Eigentlich sollte es der perfekte Urlaub werden: Ruhe und Entspannung pur in einem kleinen, einsam gelegenen Dorf in der Bretagne. Das Meer direkt vor der Tür, am Abend ein Abstecher ins lokale Bistro und ansonsten Ausschlafen, Faulenzen und den lieben Gott einen guten Mann sein lassen. Nun steht Herbert S. irgendwo im Nirgendwo an einer Landstraße und der Motor qualmt. Dazu hat das Handy keinen Empfang und weit und breit ist keine Menschenseele zu sehen.

Aber vielleicht sollte man am Anfang beginnen: Herbert S. sah das Angebot im Reisebüro. Ein malerisches bretonisches Dorf direkt an einem einsamen Strand. Dazu ein gepflegter großer Garten und Einkaufsmöglichkeiten fußläufig erreichbar. Ein Blick auf den Urlaubsplan für Mitarbeiter brachte ein Lächeln ins Gesicht des Herrn S., denn keiner seiner Kollegen hatte in diesem Zeitraum Urlaub beantragt. Schnell trug er sich ein, ging in der Mittagspause direkt ins Reisebüro um die Ecke und buchte sein idyllisches Ferienhaus in Frankreichs Norden. Er kaufte sich sogar einen Strohhut, von dem er annahm, er würde dem französischen Naturell entsprechen – und freute sich auf seinen grandiosen Urlaub.
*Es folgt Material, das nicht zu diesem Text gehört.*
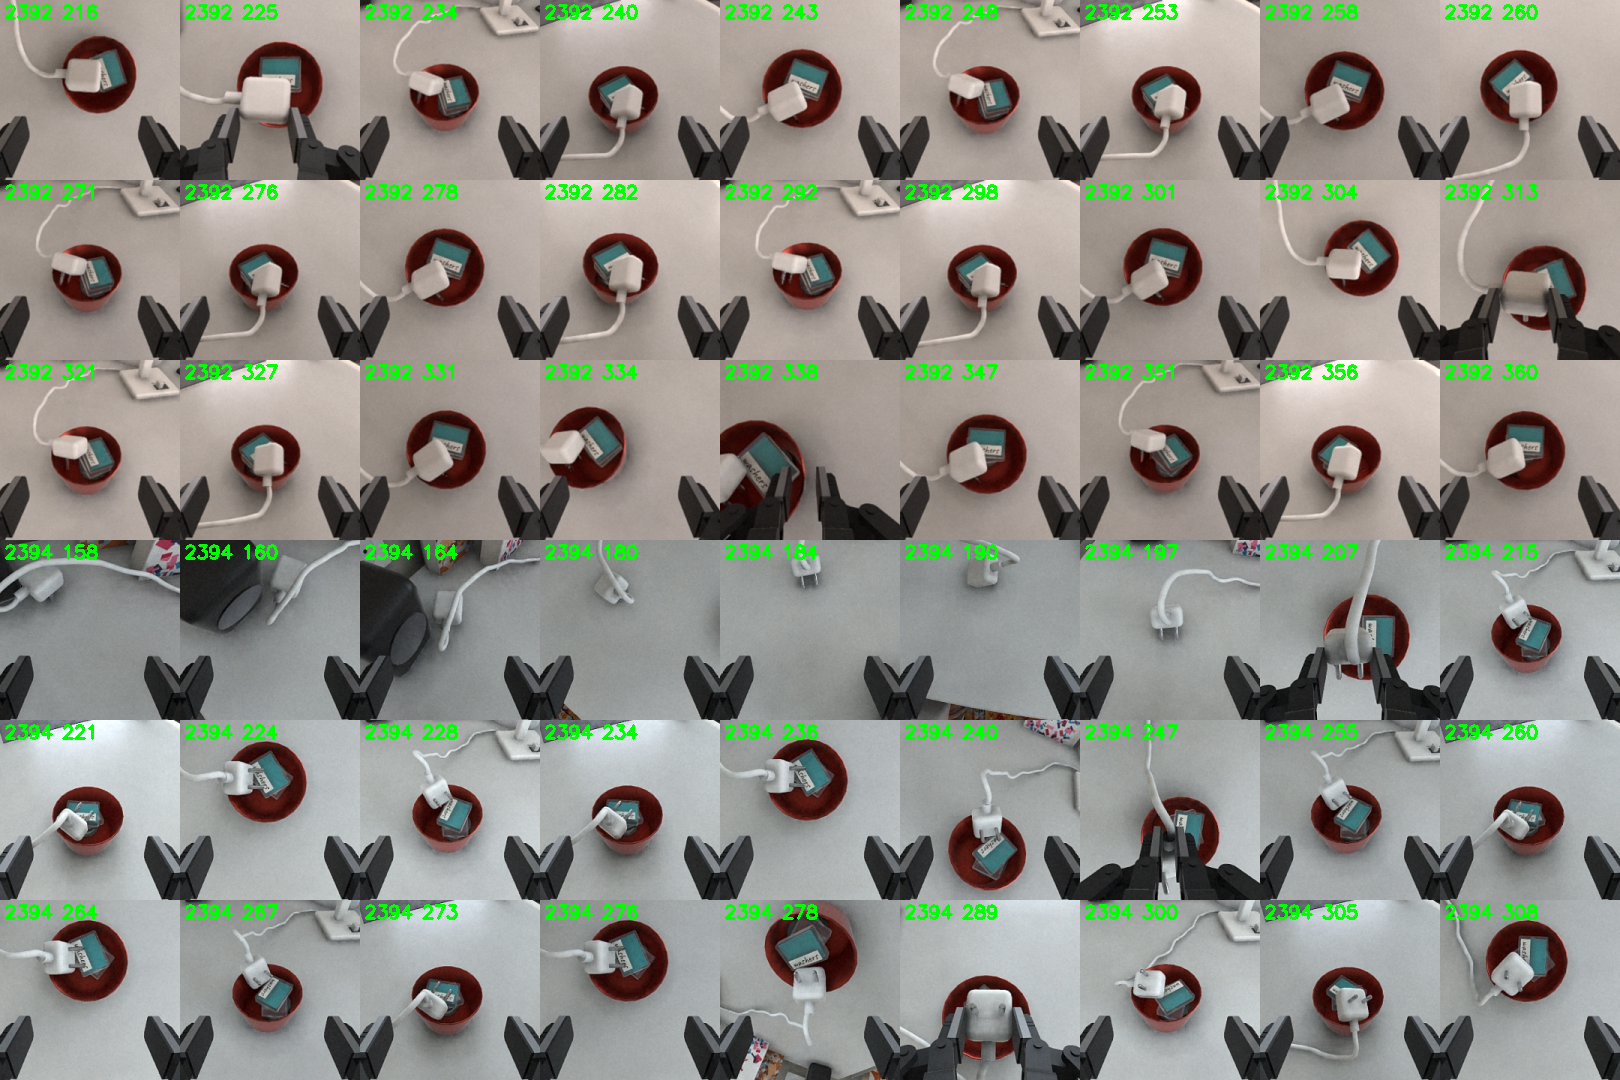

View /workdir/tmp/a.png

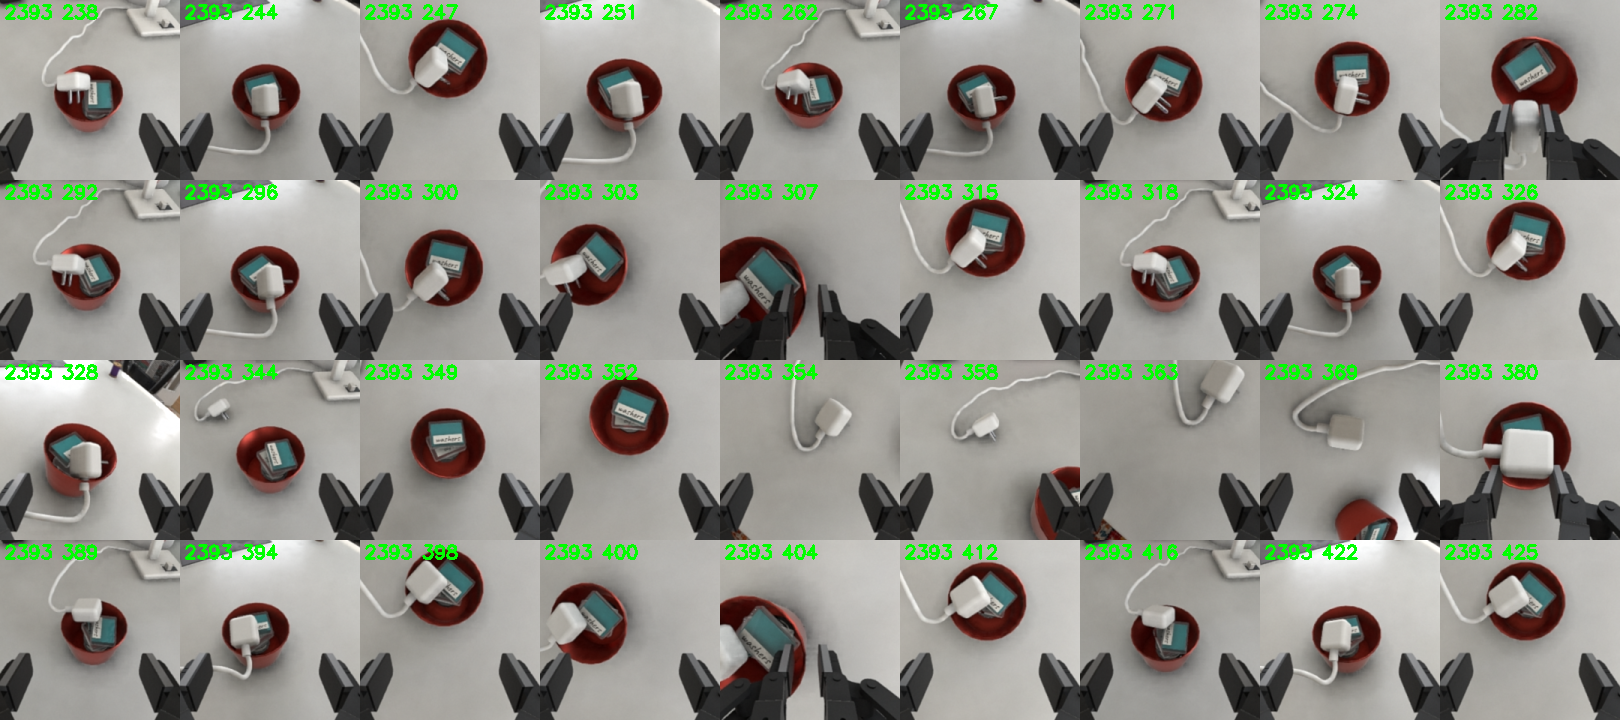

Herbert S. ist im Außendienst einer großen deutschen Firma tätig und viel unterwegs. Sein Dienstwagen ist ein recht neuer, sehr zuverlässiger und komfortabler Mittelklassewagen, den er nach Absprache auch für die Fahrt nach Frankreich nutzen darf. Eine Woche vor seinem Urlaub brachte er dieses Auto zur Kontrolle in die Vertragswerkstatt. Da Urlaubszeit war, verbrachte er Stunden der Warterei und nutzte die Zeit, um anfallende Reisekosten Arbeitgeber zu berechnen. Endlich an der Reihe stellte der Mechaniker dringende Reparaturen fest, die aber ganz knapp vor dem Urlaub erledigt werden würden. Im Büro angekommen stellte Herr S. fest, dass sein Urlaub um 2 Wochen verschoben wurde und unerwartet wichtige Kundentermine anstanden! Stundenlange Telefonate und Gespräche regelten alle Widrigkeiten, aber in seiner Wohnung angekommen stand diese unter Wasser – ein geplatzter Waschmaschinenschlauch. Entnervt, mitten in der Nacht und einer Flucht gleich fuhr Herbert S. Richtung Frankreich, stand geduldig im Stau, wich französischen Autofahrern geschickt aus und landete schließlich auf der Landstraße – wo sein Auto plötzlich den Geist aufgab.

Machen wir es kurz: Es klappte alles und der Urlaub war wie gewünscht. Zum Glück musste er für diese Fahrt keine Reisekosten Arbeitgeber geltend machen. Dafür trug er sich gleich nach seiner Rückkehr in den Urlaubsplan für Mitarbeiter ein, denn beim nächstes Mal sollte nichts schiefgehen.